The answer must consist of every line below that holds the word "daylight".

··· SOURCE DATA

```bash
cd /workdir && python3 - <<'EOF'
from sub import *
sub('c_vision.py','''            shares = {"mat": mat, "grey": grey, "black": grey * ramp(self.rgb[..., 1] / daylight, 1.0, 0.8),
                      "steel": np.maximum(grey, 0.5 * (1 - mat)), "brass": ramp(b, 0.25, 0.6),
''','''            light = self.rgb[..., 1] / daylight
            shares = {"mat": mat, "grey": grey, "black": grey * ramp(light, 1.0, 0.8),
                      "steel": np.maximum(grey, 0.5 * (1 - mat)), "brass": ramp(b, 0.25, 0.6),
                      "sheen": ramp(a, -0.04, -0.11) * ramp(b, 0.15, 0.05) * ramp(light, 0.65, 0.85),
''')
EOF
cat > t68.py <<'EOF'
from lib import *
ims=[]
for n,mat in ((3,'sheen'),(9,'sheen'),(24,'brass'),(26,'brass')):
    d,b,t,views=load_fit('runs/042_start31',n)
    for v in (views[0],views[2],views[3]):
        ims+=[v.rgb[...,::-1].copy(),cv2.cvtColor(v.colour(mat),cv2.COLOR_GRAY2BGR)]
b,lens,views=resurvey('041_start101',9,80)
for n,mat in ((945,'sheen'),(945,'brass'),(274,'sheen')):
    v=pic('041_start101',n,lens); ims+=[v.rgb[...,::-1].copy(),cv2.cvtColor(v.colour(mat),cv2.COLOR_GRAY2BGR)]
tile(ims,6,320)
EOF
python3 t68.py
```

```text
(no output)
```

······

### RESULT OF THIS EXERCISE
sub('c_vision.py','''            shares = {"mat": mat, "grey": grey, "black": grey * ramp(self.rgb[..., 1] / daylight, 1.0, 0.8),
''','''            light = self.rgb[..., 1] / daylight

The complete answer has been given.